The Beige Brigade is the name of New Zealand Cricket supporters who identify themselves by wearing beige colors. A version of this beige uniform was worn by the New Zealand limited overs cricket team during the early 1980s (in contrast to the more familiar black, which is worn by almost all New Zealand sports teams, including the current cricket team).

== History ==
The Beige Brigade began in 1999 as a group of dedicated New Zealand cricket fans began wearing home sewn beige uniforms to New Zealand matches. These home-made kits echoed the much-maligned official beige team uniform of the 1980s. The uniform become popular as a gesture of solidarity and support for the New Zealand cricket team of the eighties. Today, the Beige Brigade sells the uniforms to the public together with a "moral contract", explaining the supporter's code of conduct.

Such was the impact on the sporting culture of New Zealand, that in 2019 the NZC agreed to have the Black Caps wear a version of the beige uniform for the inaugural Twenty20 international between New Zealand and Australia. Controversy arose later when CEO Martin Snedden told the Brigade's top brass that "NZ Cricket had invested heavily in the black branding for the Black Caps and that a return to beige was completely out of the question." The decision to wear the beige uniforms did not go down well with the members of the Beige Brigade, believing that the decision making omitted members of the Brigade, despite the work done by supporters designing, funding the manufacture of and popularizing the clothing.

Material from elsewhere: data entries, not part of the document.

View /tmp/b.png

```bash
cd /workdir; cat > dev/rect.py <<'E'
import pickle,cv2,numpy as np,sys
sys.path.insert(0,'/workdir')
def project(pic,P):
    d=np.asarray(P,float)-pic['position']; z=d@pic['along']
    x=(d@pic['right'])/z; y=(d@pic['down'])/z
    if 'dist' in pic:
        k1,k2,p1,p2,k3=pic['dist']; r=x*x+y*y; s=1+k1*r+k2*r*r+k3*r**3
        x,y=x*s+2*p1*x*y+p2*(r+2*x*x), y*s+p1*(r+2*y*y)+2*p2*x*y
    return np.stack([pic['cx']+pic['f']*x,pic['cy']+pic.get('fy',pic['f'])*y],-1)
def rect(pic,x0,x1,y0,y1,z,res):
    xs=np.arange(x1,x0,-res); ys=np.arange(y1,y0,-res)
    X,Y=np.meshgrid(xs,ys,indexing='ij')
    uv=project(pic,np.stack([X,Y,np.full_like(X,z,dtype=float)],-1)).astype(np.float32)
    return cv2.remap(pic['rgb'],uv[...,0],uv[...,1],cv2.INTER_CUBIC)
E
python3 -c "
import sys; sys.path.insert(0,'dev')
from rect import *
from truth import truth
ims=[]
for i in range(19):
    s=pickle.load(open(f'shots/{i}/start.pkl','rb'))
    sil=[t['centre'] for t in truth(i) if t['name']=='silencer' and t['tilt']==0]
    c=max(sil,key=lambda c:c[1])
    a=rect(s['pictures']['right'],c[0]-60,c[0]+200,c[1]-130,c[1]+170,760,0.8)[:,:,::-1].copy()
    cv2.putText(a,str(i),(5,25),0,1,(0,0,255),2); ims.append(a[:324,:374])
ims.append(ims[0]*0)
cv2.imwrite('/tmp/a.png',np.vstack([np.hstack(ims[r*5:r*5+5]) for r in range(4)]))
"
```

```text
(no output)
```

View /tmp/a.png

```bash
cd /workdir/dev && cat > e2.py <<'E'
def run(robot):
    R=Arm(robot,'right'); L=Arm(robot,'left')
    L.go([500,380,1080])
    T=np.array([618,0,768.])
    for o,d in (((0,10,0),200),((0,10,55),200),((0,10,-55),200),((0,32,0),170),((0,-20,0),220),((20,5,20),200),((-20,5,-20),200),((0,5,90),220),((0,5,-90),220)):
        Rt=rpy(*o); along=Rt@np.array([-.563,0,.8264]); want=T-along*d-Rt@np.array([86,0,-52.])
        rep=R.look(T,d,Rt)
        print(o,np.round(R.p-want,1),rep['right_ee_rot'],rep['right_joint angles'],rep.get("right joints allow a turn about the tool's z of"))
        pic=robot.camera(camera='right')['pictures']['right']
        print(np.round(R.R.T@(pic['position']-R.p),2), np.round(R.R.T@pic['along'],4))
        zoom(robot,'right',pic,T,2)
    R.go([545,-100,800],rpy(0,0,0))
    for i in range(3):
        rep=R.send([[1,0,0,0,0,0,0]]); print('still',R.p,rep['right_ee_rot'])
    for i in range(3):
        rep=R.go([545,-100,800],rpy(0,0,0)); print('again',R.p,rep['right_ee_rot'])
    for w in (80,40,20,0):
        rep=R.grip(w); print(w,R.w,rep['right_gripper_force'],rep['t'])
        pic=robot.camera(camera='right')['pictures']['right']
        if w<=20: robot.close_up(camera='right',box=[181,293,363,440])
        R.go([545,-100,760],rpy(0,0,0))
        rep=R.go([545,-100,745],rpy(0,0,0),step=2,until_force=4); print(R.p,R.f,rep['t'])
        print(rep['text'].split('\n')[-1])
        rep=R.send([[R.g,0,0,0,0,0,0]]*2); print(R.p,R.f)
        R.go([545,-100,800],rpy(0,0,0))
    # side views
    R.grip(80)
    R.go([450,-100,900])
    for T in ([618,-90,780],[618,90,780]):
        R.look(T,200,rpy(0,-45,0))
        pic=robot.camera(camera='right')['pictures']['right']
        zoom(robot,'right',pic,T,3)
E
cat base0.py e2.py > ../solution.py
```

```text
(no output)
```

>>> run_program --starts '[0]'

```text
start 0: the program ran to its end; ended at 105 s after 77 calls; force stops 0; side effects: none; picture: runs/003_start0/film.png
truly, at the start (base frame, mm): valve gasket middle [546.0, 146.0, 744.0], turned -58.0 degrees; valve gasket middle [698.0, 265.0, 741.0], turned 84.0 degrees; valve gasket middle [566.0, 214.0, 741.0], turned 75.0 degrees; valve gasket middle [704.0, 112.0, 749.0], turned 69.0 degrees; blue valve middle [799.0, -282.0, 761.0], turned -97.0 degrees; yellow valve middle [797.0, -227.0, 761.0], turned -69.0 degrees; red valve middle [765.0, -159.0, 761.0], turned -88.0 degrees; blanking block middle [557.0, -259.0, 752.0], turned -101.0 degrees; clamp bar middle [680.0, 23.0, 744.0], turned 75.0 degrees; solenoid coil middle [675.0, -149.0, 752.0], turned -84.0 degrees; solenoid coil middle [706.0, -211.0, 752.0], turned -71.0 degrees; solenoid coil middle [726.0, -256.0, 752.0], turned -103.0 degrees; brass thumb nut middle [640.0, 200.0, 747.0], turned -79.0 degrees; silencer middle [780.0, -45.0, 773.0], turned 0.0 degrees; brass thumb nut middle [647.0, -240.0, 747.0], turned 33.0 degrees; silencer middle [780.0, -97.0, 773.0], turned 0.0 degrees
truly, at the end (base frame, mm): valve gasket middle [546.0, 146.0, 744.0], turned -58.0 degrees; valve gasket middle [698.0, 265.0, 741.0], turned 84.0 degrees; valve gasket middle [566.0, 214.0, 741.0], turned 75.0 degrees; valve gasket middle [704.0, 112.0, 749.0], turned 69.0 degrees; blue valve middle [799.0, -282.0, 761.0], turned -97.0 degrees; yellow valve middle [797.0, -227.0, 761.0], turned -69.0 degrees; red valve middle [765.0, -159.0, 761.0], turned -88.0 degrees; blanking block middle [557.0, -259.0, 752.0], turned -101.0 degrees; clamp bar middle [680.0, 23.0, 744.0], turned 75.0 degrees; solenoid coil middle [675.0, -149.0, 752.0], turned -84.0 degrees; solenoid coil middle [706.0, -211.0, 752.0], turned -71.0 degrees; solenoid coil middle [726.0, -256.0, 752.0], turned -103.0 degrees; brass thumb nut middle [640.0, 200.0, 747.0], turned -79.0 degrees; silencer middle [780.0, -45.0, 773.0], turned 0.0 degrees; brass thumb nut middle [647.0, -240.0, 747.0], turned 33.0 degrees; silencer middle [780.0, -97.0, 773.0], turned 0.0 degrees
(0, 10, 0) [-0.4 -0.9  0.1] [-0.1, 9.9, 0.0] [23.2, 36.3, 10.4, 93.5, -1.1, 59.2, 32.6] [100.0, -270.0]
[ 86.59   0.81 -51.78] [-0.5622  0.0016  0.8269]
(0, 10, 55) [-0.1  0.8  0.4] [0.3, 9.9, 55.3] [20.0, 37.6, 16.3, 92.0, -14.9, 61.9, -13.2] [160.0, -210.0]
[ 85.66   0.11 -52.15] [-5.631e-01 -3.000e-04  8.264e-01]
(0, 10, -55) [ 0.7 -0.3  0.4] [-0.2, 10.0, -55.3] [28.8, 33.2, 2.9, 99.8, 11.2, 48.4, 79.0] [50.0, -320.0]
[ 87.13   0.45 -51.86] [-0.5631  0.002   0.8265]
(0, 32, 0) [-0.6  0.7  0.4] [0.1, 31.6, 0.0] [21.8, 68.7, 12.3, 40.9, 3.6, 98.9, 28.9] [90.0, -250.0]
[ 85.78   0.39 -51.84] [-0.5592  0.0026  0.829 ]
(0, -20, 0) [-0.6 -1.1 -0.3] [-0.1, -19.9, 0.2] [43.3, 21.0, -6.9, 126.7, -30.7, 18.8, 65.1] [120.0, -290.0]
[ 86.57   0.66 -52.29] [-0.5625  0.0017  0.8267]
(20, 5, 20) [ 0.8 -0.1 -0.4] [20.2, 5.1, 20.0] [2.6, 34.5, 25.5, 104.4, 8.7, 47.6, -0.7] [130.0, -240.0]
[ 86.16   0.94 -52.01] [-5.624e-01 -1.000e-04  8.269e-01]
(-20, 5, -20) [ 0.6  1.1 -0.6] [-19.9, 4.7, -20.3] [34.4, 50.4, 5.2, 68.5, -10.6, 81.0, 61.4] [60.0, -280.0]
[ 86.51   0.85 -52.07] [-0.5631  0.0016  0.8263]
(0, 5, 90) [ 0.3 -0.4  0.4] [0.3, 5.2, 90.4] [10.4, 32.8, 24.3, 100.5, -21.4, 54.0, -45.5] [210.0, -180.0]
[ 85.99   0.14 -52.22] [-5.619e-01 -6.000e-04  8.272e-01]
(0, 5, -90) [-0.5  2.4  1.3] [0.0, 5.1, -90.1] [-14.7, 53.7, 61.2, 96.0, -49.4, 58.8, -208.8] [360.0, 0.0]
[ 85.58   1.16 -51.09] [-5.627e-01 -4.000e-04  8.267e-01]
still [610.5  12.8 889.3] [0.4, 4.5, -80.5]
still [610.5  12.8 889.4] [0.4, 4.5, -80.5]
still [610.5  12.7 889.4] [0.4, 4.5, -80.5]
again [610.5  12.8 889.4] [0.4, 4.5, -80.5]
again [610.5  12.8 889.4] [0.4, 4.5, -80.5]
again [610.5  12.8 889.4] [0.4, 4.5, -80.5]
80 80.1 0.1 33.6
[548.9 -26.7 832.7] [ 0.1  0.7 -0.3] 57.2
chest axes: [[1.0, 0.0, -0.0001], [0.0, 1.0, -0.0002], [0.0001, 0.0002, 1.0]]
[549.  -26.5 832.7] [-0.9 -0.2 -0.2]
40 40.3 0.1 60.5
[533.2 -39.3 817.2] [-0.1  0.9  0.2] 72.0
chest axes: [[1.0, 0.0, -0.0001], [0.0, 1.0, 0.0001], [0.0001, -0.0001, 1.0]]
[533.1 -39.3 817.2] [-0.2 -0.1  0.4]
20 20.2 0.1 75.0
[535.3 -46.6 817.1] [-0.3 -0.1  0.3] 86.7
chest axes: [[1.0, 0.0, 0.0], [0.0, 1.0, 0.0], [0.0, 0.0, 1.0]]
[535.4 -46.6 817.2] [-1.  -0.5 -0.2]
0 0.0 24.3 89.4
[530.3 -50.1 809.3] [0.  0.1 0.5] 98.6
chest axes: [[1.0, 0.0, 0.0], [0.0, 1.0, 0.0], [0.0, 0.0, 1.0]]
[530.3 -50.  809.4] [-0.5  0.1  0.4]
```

The Beige Brigade organizes tours to selected major sporting events as well. The only other overseas Black Caps supporters club is the England-based London New Zealand Cricket Club, notable for their striped blazers that often appear on the camera at Lord's.

Brigadiers are now commonly seen sporting very short shorts known as "Stubbies" and other items such as sweat bands, fluorescent zinc sunblock, and aviator sunglasses that were once staples of New Zealand summer menswear. During 2016 ICC World T20, the new kits also featured the retro beige color, which was the color that was worn when Twenty20 cricket was first introduced.